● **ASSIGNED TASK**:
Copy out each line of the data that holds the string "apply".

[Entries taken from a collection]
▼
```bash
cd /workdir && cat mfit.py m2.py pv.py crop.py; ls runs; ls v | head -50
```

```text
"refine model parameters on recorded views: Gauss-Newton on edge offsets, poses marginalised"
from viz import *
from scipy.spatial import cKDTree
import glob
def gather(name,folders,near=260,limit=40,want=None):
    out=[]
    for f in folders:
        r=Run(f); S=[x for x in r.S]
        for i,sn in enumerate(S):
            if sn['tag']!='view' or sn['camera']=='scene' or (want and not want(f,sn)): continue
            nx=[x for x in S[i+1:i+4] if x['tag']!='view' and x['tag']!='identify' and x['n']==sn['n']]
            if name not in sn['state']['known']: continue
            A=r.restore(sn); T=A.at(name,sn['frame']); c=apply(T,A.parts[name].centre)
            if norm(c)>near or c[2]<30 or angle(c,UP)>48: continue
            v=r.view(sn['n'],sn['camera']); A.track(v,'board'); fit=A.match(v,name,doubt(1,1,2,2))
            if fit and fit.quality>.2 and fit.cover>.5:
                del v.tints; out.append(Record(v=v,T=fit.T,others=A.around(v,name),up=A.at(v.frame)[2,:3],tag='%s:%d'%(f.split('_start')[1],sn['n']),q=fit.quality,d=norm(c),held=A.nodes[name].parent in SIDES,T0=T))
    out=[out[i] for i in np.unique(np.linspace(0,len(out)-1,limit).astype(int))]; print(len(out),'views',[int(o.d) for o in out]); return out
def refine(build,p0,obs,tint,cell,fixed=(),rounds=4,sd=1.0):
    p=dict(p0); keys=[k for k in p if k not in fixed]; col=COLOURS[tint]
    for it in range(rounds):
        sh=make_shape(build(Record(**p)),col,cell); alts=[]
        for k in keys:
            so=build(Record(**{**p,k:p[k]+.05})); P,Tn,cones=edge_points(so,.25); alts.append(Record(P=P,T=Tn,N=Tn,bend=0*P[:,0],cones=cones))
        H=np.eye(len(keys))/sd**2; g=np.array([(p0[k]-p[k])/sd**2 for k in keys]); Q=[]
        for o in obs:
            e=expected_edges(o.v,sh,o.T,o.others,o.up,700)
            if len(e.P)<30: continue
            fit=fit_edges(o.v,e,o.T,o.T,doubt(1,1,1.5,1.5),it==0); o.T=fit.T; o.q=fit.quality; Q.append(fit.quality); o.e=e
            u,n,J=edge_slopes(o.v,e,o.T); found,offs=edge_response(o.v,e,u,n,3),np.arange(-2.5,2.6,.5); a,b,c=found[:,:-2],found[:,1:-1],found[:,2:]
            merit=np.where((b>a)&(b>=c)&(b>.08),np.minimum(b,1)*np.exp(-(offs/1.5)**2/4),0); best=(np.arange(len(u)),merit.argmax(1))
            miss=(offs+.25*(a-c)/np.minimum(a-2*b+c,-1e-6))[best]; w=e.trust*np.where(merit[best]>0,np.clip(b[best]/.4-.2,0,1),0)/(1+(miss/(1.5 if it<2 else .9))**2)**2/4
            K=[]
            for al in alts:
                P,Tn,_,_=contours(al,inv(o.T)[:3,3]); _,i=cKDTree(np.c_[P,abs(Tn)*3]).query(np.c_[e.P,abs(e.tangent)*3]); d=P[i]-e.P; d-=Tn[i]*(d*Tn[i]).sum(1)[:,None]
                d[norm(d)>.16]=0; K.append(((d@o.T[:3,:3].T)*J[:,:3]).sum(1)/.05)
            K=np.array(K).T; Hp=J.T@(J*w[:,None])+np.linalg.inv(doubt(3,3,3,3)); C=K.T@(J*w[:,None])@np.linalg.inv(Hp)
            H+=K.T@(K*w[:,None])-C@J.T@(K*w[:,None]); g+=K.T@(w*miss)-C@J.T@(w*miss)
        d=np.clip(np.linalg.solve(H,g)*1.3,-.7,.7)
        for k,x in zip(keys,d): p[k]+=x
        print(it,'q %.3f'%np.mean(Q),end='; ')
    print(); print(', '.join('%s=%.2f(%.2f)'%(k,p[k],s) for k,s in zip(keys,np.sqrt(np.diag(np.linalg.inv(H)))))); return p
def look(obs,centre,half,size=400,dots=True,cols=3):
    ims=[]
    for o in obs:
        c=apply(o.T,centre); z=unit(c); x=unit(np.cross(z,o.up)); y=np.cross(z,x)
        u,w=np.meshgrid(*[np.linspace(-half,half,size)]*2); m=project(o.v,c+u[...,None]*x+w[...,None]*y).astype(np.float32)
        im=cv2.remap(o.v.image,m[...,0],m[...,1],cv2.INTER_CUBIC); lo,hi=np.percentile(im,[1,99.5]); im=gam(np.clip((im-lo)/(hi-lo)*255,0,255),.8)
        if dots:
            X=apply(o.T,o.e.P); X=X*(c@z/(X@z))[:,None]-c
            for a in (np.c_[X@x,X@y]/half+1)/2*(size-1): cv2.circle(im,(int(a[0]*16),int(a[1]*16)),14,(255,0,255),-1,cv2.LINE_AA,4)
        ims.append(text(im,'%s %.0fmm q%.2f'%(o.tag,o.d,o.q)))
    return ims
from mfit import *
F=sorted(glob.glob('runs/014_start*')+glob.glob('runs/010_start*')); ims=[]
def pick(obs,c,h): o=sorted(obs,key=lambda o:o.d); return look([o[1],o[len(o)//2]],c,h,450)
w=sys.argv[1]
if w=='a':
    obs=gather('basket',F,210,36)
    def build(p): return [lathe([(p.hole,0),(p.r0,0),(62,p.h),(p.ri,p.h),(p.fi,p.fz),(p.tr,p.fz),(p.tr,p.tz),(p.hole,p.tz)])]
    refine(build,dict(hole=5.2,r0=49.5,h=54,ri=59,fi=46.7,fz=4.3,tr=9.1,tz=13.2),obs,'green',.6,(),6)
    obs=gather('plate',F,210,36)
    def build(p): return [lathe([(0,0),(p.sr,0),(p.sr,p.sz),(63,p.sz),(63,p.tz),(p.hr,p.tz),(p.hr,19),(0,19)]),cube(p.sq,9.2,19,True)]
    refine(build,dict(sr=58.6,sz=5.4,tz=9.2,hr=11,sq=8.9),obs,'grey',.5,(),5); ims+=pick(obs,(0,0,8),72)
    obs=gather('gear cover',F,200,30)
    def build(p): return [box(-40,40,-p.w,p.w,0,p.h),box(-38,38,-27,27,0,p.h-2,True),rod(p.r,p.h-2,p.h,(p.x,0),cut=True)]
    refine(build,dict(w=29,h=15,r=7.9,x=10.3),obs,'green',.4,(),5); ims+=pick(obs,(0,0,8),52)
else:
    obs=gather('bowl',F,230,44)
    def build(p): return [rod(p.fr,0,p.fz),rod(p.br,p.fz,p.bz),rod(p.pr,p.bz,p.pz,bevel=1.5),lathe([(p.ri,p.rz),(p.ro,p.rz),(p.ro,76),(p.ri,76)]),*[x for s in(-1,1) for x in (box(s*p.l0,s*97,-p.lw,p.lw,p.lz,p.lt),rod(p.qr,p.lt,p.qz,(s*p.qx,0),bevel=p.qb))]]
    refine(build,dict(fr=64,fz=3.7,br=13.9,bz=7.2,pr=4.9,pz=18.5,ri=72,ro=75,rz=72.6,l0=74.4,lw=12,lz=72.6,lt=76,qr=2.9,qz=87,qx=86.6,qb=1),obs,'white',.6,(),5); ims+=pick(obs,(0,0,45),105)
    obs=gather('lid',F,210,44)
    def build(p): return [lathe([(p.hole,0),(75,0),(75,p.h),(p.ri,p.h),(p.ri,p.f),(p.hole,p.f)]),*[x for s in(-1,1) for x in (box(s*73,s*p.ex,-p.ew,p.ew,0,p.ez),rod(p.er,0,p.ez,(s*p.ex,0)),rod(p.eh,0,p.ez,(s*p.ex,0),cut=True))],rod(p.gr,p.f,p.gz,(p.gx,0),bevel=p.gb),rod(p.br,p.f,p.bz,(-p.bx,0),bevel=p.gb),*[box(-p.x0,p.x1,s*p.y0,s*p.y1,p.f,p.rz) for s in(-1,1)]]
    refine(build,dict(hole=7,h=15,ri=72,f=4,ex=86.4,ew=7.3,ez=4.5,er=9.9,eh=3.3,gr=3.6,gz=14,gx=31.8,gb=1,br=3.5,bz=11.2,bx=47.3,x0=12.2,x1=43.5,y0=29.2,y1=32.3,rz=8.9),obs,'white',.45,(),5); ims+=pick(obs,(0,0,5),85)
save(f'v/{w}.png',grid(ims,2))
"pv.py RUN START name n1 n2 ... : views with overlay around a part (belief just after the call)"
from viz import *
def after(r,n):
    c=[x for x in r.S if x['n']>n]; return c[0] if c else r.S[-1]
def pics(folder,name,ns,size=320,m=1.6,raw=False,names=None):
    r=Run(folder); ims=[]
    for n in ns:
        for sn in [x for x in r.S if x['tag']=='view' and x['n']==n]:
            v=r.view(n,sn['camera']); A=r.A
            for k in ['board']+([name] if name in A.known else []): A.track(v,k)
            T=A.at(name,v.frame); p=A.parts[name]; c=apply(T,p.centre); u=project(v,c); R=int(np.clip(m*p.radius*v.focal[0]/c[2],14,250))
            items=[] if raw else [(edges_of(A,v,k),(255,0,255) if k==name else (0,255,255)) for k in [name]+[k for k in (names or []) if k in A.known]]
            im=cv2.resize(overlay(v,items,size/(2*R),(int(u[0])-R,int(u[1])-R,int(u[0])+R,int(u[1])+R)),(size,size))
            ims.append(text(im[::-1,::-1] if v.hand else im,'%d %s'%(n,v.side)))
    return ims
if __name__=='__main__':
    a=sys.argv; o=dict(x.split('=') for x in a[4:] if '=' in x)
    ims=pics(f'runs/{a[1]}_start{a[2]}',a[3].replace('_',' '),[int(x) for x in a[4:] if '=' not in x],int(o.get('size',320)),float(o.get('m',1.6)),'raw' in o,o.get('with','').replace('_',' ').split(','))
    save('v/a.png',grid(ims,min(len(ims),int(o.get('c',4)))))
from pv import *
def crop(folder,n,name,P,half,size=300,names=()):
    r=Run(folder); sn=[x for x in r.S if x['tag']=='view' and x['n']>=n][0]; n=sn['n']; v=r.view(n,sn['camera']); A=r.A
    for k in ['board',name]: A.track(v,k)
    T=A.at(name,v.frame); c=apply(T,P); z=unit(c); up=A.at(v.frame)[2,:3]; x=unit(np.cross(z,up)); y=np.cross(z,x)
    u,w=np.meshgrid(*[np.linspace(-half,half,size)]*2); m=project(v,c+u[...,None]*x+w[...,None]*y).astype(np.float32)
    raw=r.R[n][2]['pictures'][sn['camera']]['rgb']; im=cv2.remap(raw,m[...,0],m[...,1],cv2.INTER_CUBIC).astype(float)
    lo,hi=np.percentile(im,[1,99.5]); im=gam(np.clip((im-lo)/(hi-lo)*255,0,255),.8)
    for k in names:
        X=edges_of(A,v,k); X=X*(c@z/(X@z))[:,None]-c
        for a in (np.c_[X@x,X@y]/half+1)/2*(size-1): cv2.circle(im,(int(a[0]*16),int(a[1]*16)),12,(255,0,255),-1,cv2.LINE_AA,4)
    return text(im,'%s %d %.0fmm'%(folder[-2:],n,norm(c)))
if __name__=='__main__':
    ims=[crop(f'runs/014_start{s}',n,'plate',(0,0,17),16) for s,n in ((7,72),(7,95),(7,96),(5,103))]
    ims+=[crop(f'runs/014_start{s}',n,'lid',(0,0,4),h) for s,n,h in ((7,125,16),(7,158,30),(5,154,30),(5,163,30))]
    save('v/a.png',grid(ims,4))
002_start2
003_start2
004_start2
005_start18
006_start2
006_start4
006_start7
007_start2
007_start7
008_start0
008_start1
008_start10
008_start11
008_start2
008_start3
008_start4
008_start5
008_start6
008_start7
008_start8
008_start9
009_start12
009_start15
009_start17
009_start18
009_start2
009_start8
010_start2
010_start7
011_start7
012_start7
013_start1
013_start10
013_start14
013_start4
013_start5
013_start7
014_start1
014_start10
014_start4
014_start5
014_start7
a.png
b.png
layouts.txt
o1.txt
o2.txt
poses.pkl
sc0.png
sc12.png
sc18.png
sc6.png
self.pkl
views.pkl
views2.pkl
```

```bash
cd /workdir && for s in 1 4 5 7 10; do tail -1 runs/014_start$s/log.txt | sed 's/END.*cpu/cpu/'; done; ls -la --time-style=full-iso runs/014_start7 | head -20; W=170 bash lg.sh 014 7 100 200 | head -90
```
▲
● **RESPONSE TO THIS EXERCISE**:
            A=r.restore(sn); T=A.at(name,sn['frame']); c=apply(T,A.parts[name].centre)
        c=apply(o.T,centre); z=unit(c); x=unit(np.cross(z,o.up)); y=np.cross(z,x)
            X=apply(o.T,o.e.P); X=X*(c@z/(X@z))[:,None]-c
            T=A.at(name,v.frame); p=A.parts[name]; c=apply(T,p.centre); u=project(v,c); R=int(np.clip(m*p.radius*v.focal[0]/c[2],14,250))
    T=A.at(name,v.frame); c=apply(T,P); z=unit(c); up=A.at(v.frame)[2,:3]; x=unit(np.cross(z,up)); y=np.cross(z,x)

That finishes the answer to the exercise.